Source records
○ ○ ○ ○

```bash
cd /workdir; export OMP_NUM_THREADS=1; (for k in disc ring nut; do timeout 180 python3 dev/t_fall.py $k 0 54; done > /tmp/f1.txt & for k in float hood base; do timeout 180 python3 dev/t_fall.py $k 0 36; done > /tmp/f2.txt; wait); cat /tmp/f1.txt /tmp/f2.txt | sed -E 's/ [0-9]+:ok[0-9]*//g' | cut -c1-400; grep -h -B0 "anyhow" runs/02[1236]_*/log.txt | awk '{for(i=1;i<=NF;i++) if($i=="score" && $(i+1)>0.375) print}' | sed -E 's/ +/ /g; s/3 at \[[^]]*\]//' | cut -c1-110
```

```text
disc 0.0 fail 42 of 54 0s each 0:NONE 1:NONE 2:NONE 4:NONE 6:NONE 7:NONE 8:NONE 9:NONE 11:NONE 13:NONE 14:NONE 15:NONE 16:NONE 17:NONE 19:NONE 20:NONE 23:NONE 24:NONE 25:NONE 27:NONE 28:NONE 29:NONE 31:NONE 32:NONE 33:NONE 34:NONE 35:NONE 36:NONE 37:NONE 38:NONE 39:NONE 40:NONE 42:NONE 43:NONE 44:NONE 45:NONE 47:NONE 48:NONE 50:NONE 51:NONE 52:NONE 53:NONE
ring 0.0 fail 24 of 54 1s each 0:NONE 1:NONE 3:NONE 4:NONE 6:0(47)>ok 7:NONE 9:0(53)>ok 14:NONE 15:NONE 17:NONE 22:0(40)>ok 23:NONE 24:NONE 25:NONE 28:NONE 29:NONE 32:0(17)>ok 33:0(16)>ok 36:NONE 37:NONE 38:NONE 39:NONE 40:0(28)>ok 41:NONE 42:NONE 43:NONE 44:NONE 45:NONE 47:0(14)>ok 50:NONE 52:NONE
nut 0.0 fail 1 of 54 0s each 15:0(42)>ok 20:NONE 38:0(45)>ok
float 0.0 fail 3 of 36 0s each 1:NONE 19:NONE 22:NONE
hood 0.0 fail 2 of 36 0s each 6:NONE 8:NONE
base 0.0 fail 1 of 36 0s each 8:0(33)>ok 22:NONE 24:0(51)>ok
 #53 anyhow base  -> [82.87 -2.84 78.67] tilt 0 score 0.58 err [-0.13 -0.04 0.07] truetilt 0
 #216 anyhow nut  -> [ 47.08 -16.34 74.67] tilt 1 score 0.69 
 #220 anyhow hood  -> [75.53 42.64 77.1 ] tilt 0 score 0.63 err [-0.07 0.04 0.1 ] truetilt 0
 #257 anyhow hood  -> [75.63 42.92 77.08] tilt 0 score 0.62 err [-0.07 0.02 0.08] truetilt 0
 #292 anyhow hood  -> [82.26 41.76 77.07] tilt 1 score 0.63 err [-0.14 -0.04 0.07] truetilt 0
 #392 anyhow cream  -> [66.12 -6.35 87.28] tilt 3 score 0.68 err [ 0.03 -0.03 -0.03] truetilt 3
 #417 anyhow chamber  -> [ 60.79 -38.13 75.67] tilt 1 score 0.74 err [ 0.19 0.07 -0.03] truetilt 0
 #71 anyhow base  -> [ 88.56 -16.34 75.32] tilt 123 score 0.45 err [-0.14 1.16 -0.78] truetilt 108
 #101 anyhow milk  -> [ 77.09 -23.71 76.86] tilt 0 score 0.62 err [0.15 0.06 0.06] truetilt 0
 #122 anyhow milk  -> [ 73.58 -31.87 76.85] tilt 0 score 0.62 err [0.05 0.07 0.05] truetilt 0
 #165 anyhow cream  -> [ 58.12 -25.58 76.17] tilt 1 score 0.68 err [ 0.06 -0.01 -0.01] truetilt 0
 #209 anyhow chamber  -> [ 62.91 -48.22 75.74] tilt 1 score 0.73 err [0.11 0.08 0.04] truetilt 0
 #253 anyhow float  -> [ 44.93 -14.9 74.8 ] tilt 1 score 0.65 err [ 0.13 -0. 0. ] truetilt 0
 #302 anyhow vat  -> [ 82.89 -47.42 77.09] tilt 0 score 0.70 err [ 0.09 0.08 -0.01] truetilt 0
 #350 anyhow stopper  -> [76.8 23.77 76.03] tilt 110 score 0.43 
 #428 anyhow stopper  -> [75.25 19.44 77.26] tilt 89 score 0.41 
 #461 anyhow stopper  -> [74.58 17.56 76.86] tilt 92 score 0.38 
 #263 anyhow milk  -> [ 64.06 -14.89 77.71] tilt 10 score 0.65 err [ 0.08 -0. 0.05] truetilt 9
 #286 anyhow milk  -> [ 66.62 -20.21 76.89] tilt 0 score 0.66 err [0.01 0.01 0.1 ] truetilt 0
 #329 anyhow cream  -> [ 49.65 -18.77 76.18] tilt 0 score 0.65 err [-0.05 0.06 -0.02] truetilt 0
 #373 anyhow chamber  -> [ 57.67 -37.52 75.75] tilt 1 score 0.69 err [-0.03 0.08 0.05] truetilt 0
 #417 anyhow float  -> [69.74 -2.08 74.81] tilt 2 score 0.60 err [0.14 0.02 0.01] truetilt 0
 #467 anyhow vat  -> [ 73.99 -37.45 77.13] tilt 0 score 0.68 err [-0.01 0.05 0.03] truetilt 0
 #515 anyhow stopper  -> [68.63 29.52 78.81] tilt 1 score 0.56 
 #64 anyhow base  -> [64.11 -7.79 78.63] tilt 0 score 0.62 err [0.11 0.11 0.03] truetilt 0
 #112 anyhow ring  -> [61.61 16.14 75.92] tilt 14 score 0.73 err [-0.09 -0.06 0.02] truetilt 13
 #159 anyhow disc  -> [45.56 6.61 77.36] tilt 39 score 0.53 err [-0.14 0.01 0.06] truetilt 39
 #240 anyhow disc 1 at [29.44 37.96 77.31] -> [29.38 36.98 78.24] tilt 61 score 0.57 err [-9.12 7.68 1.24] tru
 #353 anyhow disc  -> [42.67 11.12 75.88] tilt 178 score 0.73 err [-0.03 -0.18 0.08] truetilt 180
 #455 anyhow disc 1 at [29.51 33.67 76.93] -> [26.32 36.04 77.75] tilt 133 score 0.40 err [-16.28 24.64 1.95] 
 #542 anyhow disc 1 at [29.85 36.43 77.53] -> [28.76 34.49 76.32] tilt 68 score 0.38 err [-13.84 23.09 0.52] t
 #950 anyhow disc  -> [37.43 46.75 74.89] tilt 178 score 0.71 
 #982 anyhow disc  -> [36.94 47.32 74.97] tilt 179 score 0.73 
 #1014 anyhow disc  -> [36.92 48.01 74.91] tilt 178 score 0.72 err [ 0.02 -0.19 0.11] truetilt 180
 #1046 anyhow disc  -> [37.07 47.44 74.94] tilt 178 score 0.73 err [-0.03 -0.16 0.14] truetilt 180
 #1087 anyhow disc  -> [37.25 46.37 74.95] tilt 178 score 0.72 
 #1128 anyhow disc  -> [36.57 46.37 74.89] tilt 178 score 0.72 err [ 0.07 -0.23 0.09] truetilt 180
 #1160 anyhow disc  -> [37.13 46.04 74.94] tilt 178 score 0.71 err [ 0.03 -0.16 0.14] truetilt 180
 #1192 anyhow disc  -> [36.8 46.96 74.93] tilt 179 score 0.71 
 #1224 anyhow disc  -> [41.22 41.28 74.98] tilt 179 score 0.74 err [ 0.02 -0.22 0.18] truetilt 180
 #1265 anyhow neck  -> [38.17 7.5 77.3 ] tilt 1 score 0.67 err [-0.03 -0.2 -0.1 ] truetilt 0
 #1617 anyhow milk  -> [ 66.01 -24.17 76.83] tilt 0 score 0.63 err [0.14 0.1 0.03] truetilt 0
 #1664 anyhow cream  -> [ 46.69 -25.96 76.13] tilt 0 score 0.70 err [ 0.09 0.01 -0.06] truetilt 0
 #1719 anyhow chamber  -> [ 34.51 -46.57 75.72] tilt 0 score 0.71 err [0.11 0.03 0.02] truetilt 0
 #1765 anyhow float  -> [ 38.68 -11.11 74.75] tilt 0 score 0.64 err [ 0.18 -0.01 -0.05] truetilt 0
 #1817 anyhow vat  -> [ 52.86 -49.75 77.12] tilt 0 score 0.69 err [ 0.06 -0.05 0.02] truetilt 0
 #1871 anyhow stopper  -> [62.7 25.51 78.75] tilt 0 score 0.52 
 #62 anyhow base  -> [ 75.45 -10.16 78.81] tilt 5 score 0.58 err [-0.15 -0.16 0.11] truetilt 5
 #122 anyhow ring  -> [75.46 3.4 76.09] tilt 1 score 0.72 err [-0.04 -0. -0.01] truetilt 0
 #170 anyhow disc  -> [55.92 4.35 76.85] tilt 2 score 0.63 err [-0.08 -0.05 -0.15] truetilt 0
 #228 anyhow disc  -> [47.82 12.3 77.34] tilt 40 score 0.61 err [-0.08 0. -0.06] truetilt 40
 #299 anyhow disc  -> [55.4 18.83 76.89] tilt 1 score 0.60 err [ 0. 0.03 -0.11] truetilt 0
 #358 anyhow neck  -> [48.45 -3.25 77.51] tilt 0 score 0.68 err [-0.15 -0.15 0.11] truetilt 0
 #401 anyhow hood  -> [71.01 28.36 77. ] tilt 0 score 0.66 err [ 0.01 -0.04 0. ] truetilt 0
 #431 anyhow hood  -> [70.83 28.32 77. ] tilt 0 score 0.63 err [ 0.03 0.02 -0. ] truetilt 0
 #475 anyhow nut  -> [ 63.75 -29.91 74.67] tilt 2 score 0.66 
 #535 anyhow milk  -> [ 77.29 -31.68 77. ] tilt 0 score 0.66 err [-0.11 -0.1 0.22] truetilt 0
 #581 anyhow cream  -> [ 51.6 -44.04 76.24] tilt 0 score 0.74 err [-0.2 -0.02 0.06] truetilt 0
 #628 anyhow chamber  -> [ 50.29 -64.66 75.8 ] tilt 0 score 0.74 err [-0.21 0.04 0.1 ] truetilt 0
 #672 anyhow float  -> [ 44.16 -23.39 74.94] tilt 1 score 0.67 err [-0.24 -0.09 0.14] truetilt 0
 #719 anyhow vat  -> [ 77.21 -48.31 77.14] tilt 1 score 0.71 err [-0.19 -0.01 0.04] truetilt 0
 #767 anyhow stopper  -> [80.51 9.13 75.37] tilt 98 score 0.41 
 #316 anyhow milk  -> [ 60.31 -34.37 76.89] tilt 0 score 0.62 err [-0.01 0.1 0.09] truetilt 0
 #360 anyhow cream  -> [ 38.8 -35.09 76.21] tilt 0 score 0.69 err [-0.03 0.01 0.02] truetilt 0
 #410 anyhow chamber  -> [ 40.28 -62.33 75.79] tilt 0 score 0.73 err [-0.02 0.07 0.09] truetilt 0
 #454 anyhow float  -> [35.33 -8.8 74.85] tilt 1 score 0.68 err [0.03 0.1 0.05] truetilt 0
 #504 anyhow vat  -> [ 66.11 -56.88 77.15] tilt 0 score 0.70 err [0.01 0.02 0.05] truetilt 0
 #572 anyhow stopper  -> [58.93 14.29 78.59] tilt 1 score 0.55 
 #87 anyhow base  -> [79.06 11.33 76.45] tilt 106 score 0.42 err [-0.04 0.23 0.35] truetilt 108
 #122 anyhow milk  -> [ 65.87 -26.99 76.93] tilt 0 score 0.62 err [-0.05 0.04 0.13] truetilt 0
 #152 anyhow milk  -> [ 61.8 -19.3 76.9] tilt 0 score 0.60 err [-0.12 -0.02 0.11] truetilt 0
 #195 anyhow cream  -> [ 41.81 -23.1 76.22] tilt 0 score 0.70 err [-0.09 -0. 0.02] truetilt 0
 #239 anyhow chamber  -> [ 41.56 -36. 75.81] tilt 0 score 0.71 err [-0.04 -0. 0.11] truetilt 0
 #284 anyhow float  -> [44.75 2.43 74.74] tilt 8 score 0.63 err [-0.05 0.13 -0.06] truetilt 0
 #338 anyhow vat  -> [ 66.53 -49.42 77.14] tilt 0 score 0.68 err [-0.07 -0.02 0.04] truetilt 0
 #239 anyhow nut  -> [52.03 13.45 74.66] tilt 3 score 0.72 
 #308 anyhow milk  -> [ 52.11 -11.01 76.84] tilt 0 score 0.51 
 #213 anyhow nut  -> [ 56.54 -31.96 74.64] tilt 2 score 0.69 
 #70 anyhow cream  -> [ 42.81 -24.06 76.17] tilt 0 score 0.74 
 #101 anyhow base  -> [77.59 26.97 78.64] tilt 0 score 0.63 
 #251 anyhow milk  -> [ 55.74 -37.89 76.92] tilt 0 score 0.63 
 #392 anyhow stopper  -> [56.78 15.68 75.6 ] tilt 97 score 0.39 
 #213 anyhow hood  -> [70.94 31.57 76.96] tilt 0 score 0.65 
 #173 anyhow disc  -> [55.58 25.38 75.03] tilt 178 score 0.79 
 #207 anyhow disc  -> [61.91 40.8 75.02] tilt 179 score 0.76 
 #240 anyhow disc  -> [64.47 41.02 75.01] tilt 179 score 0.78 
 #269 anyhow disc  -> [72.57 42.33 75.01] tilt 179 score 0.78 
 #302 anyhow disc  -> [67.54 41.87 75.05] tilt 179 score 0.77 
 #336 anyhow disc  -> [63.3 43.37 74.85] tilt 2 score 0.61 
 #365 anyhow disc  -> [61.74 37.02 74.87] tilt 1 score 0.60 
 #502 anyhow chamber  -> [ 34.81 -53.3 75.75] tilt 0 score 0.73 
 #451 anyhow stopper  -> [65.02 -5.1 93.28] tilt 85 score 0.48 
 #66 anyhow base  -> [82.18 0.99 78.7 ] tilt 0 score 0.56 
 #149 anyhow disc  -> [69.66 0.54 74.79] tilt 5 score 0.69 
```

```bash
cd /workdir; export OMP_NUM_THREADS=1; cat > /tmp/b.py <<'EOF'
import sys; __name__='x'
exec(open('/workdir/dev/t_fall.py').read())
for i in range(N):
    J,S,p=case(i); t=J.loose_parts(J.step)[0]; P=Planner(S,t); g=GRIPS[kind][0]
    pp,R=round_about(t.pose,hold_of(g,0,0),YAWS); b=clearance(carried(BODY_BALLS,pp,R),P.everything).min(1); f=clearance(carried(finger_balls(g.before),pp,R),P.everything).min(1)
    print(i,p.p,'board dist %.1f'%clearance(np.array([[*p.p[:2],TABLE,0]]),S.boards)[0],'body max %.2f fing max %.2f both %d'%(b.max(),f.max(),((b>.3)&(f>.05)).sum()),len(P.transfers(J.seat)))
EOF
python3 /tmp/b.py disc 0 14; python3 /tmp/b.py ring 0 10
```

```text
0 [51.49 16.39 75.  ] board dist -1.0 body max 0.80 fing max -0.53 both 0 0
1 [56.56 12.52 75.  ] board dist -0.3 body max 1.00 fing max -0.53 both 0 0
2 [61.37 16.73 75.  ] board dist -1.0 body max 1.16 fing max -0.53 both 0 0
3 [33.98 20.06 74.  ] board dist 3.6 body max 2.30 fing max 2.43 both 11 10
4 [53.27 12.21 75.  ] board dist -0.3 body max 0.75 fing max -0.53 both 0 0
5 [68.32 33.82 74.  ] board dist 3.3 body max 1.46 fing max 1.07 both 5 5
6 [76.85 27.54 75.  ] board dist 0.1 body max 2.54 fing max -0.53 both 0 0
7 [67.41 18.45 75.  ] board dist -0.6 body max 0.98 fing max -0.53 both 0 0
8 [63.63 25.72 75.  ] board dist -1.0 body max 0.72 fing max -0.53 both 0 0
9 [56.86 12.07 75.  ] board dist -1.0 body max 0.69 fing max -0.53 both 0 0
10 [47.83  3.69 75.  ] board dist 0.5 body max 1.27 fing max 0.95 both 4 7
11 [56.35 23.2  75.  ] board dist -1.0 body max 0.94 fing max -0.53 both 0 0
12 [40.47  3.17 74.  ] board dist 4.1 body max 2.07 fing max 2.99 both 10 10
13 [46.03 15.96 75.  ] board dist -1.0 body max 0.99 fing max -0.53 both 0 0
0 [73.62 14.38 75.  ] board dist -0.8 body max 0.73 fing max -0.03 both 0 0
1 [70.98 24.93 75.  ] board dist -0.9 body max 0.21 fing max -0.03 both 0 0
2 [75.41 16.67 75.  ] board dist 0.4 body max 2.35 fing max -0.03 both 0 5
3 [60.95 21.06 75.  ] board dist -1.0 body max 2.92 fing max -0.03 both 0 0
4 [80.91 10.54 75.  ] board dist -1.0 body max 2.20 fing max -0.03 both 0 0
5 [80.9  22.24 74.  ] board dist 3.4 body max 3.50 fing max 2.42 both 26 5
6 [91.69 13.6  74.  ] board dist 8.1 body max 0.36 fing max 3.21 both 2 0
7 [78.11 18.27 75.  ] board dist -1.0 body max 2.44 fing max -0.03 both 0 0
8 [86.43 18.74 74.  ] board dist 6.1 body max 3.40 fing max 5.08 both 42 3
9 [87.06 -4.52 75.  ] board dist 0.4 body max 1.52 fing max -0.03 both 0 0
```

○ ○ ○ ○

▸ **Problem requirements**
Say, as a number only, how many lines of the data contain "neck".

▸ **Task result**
2